Hi, good morning. I just have a question on Apple's new guidelines for apps gambling apps that need to be native iOS. Could you say something about that, if that will have an effect? Or if it's up to you or your operator, if you have anything to do with the operators to be compliant with the new guidelines to be able to have that up around the flight to 10?
Well, at the moment, it's not really on us. But having said that, I think we have a new rule, so we may look into producing more of our client in native for the future. But I mean, at the moment, we have a new guidelines. Rush Street recently got their app approved in Pennsylvania after some extra work with on the geolocation. So at the moment, it seems like it's still possible to utilize the HML5 technology in that.
But I think we are, yes, continuously investigating this, and we are continuously in discussions with our operators about the future here.
Would you say you're worried? Or are your clients worried about this? Or is the 3rd party geolocation like workaround, is that solving the problem fully or
I mean, you always have to be worried when you're dealing with a company who has, yes, such a large market share and can change roles overnight. So obviously, you have to look at the picture and how to adapt to it. But I don't think I think we are still fine for near future.
Okay. And for the OpEx growth guidance, 3% to 5%, that's a lower number than for Q2. And I actually expect you to continue with that guidance. Has something changed? What do you see?
Because at your Capital Markets Day this spring, got the feeling that you will keep continue investing in the U. S. With the implication of high office growth for the full remainder of this year. Has something changed in your investment outlook? Or was this a panel on?
No, not really. I think the underlying assumptions haven't changed since far as we keep investing in our staff for technology to keep increasing our output and as well as and in the U. S. To support our commercial operations there. I guess what has changed is actually just the number and speed of certain states regulating and also the fact that actually in some states, it's actually going to be slightly lighter touch application and therefore, by implication, slightly lower cost for us.

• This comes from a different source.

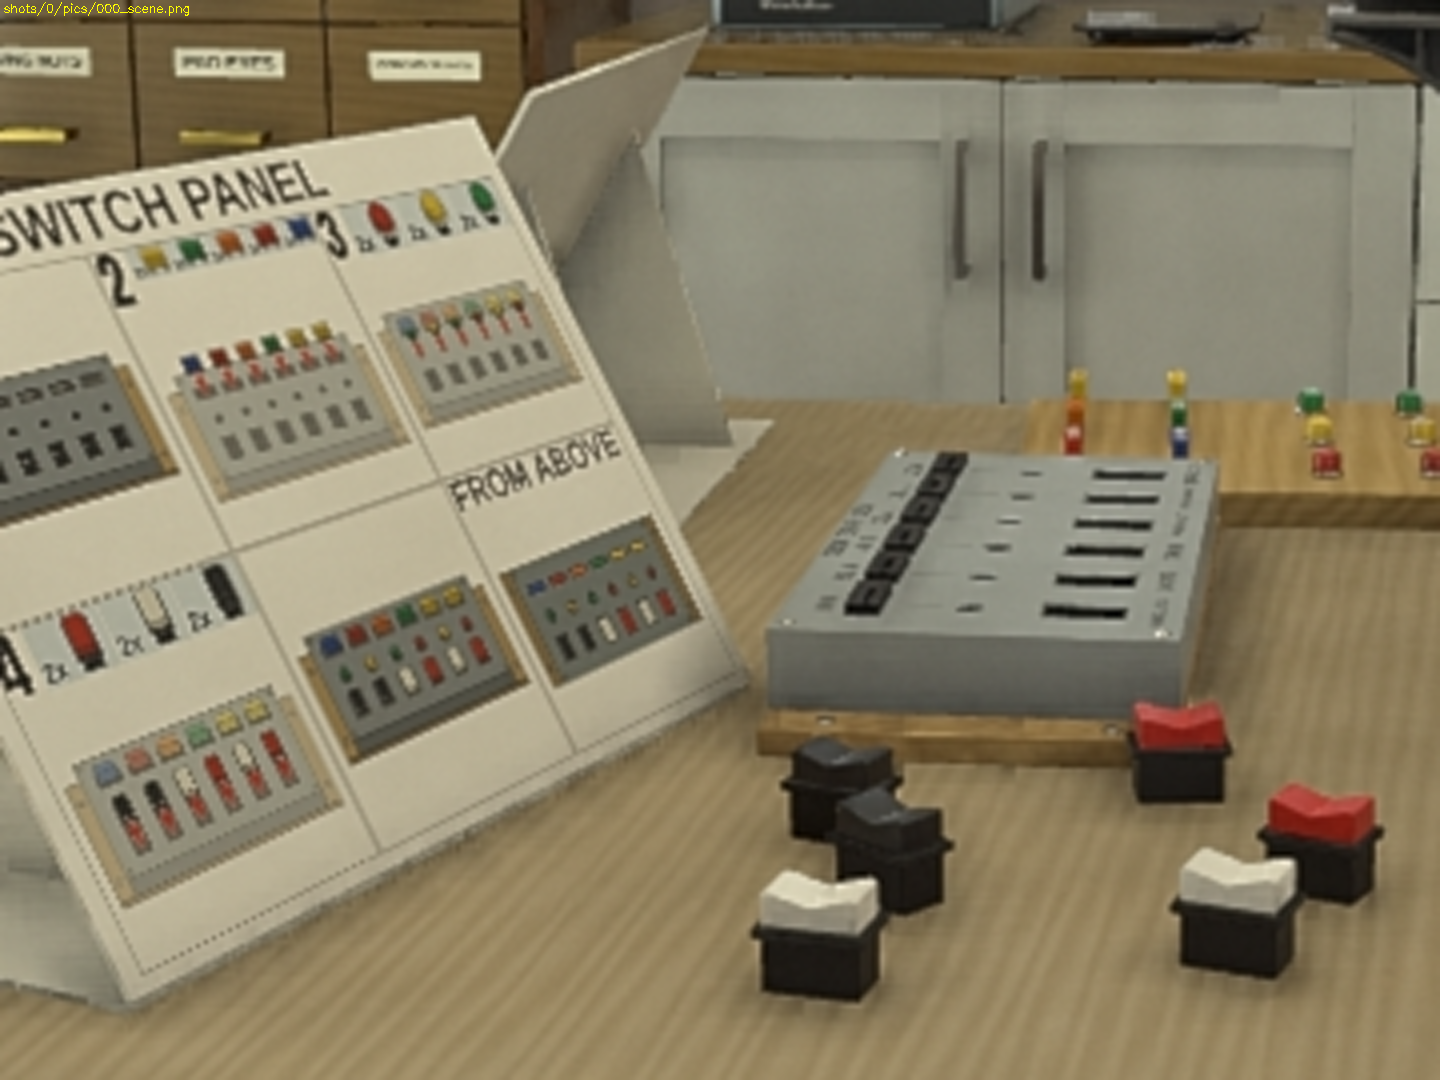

So if you look at fleet amplifier, where we don't need to apply for a full license of that supplier, this one, and that's one that's coming up in this current quarter. So it's really just a slight flexing down on that cost outlook rather than an underlying change at this stage.
Okay. So does it reflect that you're disappointed in the rate of regulations in the U. S. As well or
Not really. It was always kind of hard to estimate upfront exactly which states would regulate when actually. We're quite pleased that some are coming, as we predicted, in line with the NFL season if you look at Iowa, Indiana. And then there are others which are following on fairly close behind and could fall into Q4, could fall into Q1. But it seems to be happening almost as fast as we thought.
So yes.
Okay. Last question. Sorry if you already talked about this, but the standard that the revised contract with them, could you talk a bit about that on the supplying online? To my understanding, retail is quite a large market there
as well.
Yes, that's correct. I think when we started to look on what we had promised to deliver and what Stalibat expected from us, it was kind of a big discrepancy where we couldn't really agree on how to do it. And therefore, I think both parties felt that it was better to drop the retail part for now. Okay. Well, thank you.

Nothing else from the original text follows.